The art pottery movement began in the 1870s in America and Britain, coinciding roughly with the beginning of the Arts and Crafts movement, which gained momentum in the 1880s. Art pottery was more elaborate than utilitarian pottery and more aesthetically focused than decorative figurines. Early art-pottery pieces were usually hand-decorated, signed by the artist, and produced in limited numbers.
Many companies known for their art pottery, like Rookwood, Roseville, Frankoma, and Weller, were founded in the American Midwest in the 1880s and 1890s. Drawing on local deposits of clay and minerals, most of these companies started by making simple, decorative pottery pieces or utilitarian pieces such as flowerpots and other garden ware.
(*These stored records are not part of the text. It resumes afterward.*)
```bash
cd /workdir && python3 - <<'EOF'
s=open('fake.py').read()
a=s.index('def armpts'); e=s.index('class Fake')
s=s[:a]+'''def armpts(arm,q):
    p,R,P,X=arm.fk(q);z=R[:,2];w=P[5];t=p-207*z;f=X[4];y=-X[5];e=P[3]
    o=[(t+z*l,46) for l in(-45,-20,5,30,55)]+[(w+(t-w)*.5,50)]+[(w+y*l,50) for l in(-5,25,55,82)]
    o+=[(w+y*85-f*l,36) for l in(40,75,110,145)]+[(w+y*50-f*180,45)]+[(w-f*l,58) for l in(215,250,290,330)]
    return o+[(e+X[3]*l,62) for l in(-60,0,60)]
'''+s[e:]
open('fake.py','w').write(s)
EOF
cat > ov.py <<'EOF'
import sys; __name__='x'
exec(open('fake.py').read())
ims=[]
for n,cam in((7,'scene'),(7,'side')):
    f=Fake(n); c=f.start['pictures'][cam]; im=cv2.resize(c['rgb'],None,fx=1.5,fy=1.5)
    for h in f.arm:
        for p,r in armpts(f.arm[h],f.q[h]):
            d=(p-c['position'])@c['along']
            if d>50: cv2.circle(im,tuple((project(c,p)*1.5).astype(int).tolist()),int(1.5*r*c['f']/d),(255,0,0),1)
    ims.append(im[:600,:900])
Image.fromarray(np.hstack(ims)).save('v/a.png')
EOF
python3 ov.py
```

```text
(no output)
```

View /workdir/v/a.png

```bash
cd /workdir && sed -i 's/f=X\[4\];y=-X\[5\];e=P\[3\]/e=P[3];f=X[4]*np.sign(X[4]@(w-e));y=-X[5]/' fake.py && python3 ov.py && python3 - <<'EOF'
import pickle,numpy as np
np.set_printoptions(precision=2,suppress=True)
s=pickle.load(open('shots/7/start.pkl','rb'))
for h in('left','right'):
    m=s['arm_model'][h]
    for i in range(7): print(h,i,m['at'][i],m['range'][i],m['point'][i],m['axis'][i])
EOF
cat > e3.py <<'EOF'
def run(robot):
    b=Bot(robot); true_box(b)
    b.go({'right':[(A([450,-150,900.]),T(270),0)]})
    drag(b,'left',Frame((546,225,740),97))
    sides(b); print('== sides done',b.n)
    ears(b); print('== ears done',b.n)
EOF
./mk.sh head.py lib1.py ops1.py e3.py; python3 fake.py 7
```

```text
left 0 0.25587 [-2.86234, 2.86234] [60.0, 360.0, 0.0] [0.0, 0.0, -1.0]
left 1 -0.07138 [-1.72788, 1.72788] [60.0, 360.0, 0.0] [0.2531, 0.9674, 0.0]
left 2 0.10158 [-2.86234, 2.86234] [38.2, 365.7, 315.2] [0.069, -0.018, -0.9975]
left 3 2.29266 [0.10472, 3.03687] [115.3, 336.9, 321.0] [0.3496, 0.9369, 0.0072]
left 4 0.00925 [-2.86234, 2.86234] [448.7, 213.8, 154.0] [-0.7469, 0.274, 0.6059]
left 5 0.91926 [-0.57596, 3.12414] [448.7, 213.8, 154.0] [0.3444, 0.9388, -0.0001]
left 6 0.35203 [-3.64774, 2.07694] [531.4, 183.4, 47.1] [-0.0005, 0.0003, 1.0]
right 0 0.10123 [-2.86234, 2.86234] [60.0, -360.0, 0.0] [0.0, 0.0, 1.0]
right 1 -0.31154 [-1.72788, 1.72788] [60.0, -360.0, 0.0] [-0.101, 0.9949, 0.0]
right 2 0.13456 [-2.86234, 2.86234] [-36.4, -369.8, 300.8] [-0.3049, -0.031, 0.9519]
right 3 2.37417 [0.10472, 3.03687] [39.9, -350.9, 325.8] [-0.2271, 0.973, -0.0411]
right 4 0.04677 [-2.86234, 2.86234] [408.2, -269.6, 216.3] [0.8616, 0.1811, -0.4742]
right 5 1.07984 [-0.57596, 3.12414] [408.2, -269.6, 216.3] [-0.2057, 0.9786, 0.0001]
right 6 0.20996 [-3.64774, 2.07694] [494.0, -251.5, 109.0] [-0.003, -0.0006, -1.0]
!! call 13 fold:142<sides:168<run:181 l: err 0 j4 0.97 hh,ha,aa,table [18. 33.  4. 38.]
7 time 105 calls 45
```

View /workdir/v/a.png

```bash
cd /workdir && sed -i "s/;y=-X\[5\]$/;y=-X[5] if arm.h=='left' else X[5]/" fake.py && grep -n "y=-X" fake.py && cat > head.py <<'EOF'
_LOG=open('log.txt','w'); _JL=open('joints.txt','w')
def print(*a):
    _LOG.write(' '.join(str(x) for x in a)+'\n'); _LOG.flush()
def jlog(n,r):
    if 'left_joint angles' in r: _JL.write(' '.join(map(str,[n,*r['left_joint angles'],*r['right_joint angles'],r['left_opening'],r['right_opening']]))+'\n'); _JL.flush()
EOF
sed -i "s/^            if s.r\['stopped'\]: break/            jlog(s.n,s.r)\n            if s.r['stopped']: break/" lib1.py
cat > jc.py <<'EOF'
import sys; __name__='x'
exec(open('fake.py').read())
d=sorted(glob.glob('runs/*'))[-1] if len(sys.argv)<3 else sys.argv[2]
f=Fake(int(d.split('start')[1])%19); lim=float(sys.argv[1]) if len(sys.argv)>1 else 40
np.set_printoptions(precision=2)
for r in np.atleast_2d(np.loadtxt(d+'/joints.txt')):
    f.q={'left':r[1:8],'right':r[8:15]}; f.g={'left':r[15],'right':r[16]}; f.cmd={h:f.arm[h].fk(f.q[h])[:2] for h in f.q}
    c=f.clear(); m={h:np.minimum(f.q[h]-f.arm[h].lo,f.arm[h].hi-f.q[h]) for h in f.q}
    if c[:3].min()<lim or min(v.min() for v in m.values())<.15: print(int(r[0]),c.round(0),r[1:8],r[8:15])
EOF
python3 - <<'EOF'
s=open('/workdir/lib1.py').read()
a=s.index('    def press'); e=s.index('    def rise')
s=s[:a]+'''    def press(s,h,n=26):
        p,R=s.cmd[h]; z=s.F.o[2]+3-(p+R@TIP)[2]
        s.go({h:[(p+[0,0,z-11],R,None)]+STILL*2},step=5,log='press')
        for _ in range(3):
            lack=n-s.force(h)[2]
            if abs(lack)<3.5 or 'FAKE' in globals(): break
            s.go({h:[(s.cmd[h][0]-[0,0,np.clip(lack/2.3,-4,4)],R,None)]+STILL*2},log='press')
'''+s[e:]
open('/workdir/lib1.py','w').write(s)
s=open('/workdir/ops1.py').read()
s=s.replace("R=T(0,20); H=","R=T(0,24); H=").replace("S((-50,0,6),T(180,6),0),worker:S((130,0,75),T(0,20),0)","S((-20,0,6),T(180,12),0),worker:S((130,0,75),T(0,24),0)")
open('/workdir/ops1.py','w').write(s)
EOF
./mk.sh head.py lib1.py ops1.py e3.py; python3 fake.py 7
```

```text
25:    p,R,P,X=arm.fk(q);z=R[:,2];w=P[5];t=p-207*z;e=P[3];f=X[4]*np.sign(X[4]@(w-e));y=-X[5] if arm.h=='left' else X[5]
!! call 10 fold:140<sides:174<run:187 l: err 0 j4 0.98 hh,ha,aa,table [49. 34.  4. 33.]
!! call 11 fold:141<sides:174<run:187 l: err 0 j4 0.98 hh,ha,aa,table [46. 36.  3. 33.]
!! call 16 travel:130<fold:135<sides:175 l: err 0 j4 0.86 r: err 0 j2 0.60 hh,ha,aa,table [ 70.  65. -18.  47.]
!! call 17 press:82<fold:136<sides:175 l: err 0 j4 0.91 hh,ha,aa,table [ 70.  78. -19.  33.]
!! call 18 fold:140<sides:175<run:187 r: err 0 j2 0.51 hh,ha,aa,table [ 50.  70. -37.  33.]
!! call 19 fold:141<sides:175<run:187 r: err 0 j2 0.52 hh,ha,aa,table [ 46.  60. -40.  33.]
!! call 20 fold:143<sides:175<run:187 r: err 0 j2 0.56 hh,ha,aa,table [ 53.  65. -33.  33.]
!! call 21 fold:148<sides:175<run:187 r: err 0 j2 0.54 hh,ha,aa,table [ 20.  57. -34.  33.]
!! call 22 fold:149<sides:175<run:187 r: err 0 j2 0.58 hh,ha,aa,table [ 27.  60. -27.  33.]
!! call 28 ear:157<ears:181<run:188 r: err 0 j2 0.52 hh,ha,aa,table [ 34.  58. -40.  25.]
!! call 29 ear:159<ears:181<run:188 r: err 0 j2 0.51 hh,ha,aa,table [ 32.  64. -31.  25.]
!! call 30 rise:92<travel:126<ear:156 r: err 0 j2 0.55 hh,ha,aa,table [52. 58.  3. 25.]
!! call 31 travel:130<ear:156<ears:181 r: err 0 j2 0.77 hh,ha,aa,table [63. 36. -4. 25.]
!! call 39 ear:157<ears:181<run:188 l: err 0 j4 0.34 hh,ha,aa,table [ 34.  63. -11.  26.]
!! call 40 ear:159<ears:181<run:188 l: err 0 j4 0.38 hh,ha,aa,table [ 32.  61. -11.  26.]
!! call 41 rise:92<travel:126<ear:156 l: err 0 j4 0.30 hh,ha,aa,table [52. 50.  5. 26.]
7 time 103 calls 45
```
What ultimately set these companies apart were their ornamental designs. Rookwood and other Midwestern companies took inspiration from Asian designs and Art Nouveau styles, creating pieces that were both functional and beautiful. They worked in a variety of popular forms, from vases to bowls to wall sconces and decorative tiles.
Some art pottery makers, like Rookwood, eventually grew into large operations, producing pieces in quantity and marketing them nationally via department stores and catalogs. But many smaller studios also thrived in the heyday of hand thrown and decorated art pottery.
Other noteworthy makers of art pottery include Hull, McCoy, Charles Volkmar, Chelsea Keramic, Lonhuda, George Ohr, Newcomb College, Grueby Faience, Adelaide Alsop Robineau, Artus Van Briggle, and the Saturday Evening Girls.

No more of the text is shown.